You have helped in my point. If the nfpa was setting such great standards and looking out for firefighter safety wouldn't you think that the number of LODD's would decrease; however thats not the case, in fact they are staying the same and/or increasing in numbers.
Better gear keep us from the heat, we get comfortable and get in farther and hotter when we should be getting out. So, does that mean the new stadards are keeping us safe or keeping us in a false sence of security?
Are you saying your company is 100% nfpa complaint? Your company must have a boat load of money if everything they change a standard or company can afford to change it immediately. If that is what your telling us i want a little of whatever it is your smoking.
If the nfpa was setting such great standards and looking out for firefighter safety wouldn't you think that the number of LODD's would decrease; however thats not the case, in fact they are staying the same and/or increasing in numbers.
The standards will only lead to a decrease when they are fully implemented, across the whole country and there's a change in mindset around acceptable practices (tactics, training, PPE, driving, fitness, seatbelts, etc, etc).

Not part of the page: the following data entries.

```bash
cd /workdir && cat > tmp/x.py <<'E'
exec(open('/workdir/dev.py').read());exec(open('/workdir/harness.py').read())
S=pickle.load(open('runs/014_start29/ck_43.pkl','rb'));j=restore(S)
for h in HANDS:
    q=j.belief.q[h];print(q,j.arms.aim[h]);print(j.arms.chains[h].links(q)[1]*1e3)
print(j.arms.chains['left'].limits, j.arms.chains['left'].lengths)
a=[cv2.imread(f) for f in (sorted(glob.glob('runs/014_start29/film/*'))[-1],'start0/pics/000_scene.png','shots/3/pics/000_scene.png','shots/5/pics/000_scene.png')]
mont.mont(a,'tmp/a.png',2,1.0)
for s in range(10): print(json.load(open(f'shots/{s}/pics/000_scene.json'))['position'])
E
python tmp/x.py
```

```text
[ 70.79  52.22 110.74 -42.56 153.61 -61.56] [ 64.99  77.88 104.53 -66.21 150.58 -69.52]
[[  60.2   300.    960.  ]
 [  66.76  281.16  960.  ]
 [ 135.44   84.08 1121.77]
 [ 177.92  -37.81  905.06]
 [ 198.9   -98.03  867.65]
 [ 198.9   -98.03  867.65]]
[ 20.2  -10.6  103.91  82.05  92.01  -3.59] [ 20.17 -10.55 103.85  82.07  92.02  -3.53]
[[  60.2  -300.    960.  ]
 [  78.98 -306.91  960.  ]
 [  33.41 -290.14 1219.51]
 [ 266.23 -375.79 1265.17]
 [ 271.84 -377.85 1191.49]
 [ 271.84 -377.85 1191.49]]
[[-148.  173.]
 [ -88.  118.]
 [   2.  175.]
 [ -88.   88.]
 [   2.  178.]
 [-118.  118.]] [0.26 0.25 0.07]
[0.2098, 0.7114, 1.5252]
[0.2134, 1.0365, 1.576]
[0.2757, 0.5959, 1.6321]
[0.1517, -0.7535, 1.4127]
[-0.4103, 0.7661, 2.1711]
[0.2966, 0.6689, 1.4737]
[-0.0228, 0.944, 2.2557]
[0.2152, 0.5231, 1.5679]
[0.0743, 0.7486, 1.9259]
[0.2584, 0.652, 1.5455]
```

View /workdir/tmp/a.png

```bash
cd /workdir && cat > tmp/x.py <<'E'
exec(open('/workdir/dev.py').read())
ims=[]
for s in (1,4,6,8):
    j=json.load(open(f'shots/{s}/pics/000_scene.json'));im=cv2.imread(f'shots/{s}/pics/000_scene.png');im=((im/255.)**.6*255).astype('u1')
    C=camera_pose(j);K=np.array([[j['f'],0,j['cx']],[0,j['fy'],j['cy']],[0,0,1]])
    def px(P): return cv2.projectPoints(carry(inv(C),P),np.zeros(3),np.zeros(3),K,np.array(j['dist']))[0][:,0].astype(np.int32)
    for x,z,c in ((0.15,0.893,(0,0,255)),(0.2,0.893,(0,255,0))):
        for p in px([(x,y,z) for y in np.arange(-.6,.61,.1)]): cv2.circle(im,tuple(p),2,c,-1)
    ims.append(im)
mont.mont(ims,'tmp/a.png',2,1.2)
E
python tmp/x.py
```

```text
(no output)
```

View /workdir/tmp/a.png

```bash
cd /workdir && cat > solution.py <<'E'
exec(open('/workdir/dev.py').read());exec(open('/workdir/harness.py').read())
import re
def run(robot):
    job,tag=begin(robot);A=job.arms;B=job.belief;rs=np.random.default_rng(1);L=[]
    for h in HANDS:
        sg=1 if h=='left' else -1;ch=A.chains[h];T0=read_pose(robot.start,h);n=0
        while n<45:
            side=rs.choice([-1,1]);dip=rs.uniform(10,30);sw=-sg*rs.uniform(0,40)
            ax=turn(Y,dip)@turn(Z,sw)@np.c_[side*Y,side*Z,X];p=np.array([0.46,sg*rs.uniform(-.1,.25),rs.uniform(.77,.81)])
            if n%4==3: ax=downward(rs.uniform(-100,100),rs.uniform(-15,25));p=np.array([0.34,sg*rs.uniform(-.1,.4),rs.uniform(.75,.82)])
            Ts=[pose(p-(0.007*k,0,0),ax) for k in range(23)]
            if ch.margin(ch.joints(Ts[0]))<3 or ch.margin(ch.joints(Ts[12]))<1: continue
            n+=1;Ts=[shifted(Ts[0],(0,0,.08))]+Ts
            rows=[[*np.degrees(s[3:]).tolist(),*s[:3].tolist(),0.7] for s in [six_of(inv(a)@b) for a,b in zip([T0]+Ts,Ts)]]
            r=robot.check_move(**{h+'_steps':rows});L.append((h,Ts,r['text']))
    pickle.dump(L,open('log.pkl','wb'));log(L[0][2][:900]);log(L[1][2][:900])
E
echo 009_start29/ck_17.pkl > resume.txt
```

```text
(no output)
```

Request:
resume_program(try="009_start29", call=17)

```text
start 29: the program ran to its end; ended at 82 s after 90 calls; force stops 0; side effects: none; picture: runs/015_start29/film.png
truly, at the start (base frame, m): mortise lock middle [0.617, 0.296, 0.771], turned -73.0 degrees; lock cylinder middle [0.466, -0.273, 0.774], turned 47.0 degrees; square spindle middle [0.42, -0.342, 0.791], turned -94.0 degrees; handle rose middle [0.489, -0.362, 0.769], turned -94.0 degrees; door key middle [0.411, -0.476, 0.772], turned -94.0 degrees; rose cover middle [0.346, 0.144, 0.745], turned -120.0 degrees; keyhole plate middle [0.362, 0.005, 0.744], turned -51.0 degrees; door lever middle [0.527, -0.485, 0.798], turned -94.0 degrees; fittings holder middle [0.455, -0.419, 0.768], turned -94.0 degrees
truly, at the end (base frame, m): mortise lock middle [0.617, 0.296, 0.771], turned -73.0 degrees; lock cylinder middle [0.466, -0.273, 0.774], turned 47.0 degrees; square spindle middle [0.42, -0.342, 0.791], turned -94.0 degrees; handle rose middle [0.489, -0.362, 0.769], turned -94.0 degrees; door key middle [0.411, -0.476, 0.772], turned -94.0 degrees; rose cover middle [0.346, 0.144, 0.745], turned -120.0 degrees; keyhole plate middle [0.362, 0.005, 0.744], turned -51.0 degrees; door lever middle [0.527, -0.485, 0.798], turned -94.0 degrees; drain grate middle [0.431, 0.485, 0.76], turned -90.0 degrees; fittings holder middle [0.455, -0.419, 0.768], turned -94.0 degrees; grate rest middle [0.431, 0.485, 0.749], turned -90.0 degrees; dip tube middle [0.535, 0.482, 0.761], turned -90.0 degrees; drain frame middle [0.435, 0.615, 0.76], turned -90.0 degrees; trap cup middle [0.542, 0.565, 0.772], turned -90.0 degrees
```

You can have the best standards in the world, but if they're not implemented and followed, they won't do jack. It's the exact issue we come up with our Australian Standards- they're great on paper, but....
Friend although if you have ever really looked at all the standars you would be amazed....its like a whole library of stuff....one person couldn't possibly read it all in one lifetime...and yet if we get hauled into court and we didn't follow them guess who gets hung out to dry...??? Yup....the Chief....I like to joke sometimes that NFPA really stands for...."Not For Practical Application"....But they are a whole lot smarted than me.....I'll leave it up to them.....I just have to remember..."put the wet stuff on the red stuff"....LOL Paul
I know what your saying, I agree. You should try to be complainant as much as possible. It just kills me when someone tries to project their company of being 100% complainant. NFPA approved fire station, I've been doing this for 17yrs and never heard of this. If you ask me something smells with that post.
you need to read allitle further, the words, AS MUCH AS POSSIBLE, key word being POSSIBLE, kinda points that out sorry for the confusion.
I am sorry, my point is that NFPA is not the enemy, they are trying to help the Fire Service, not hinder it even though some may think that.
For the most part i can agree with that. The whole nfpa approved station was B.S than?
While NFPA standards are created by committee members that, in turn, represent interest groups, I don't think that the NFPA is really anyone's enemy, nor do they intend to be. The fact that there is a NFPA 1720 staffing/response standard for the volunteers that is different than the 1710 staffing/response standard for the career fire service is strong evidence that the NFPA recognizes the differences.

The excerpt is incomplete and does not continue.